Jeff reared up, swung a fist at Rick, hit the center of Rick’s chest. “You greedy son of a bitch, you goddamned liar. You said there was forty thousand bucks there? More like three and a half million!”
Rick groaned but slammed his fist into Jeff’s left ear.
Jeff was taller and probably stronger. He swung again, aiming for Rick’s gut, but Rick torqued himself to one side and the blow landed on his shoulder. He was bruised everywhere and aching, but he was powered by a great surge of anger and adrenaline. Just as Jeff swarmed at him, Rick reached over and snatched a two-by-four out of the barrel. He swung it with all of his strength at Jeff’s head. At the last instant Jeff turned so the
plank cracked hard into the side of his face. Rick heard the impact, the crunch of bone.
“My eye!” Jeff screamed, flinging his hands to his face. Blood gouted down from his left eye socket.
But Rick didn’t pause. He wound up and swung the board at Jeff again, crashing into the top of his head, and Jeff went down. A whoosh and another pile of solvent-soaked rags went up in flames.
Rick got up wobblingly to his feet. Fire was all around him now, on all sides of the hall, encroaching into the staircase that led down to the second floor.
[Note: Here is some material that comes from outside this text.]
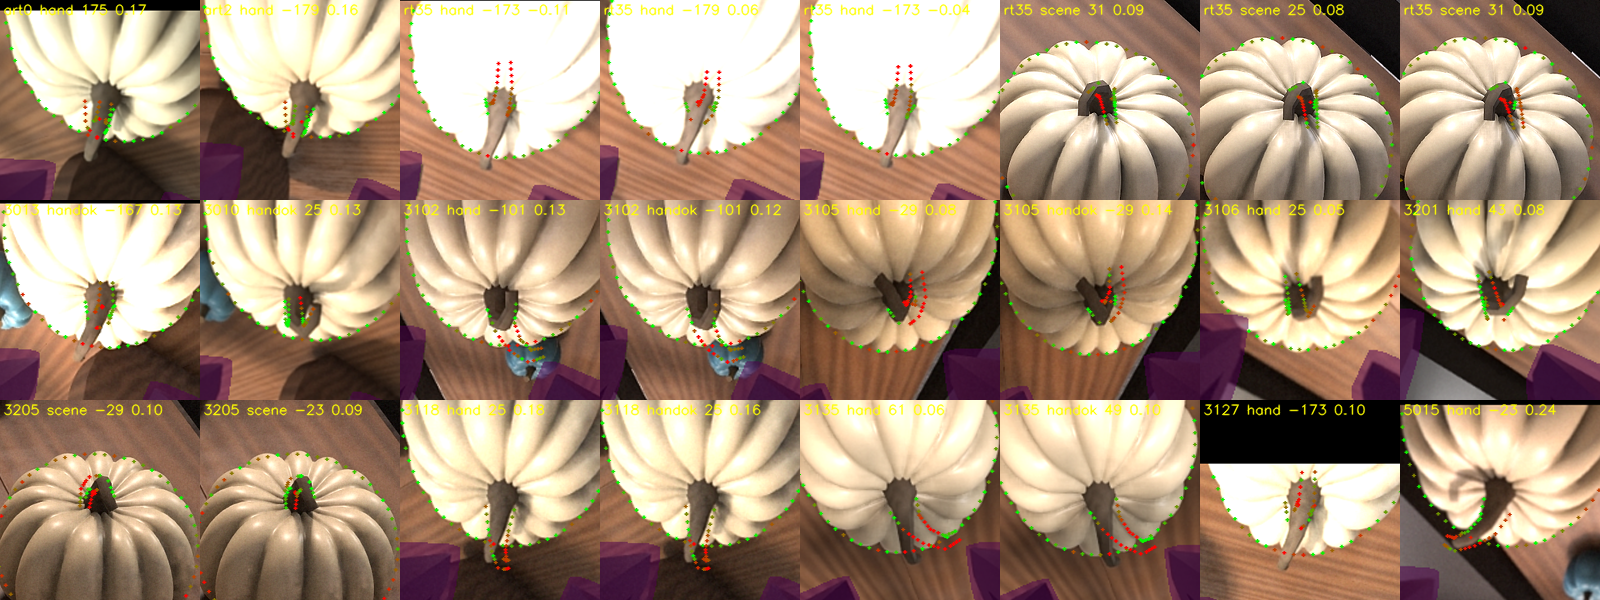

He noticed Jeff’s phone on the floor and impulsively reached over and grabbed it. His own phone was charging back at the hotel, and he needed to call 911.
Jeff must have intended to light the fire and then leave by means of the staircase. But now it was too late. The flames had them surrounded. He ran into the bedroom, where the fire hadn’t yet reached, though the smoke had, and yanked open the window. A leap to the ground from the third floor would be dangerous. Below, instead of lawn, was the blacktop of the driveway.
Then he remembered the yew tree a few feet away from the window, wild and untrimmed. It wasn’t directly below the window, but it was close. Years ago when his mother was still alive he used to sneak out of the house by leaning out the window and leaping at an angle so that he could catch a branch and somehow shinny to the blacktop. But back then he was a young teenager and more agile. Not weakened by a nearly fatal beating.
He inhaled, and his trachea was singed by the heat or the smoke. He was racked by a coughing fit. He turned around and saw that the fire was now roaring across the threshold of the doorway. It was moving faster than he’d expected; the solvent had nourished the fire. Plumes of flame blackened the white-painted door, crackling the old paint. His heart was hammering.
He wanted to go grab Jeff and pull him out, but the fire was too advanced. Trying to save Jeff would likely be his own death sentence. He turned back to the window. He knew this was the only way out. But what was once, to a teenager, an exciting challenge now looked dubious. He would have to launch himself out of the window, angling to the right, hoping to grab branches of the tree before slamming into the ground.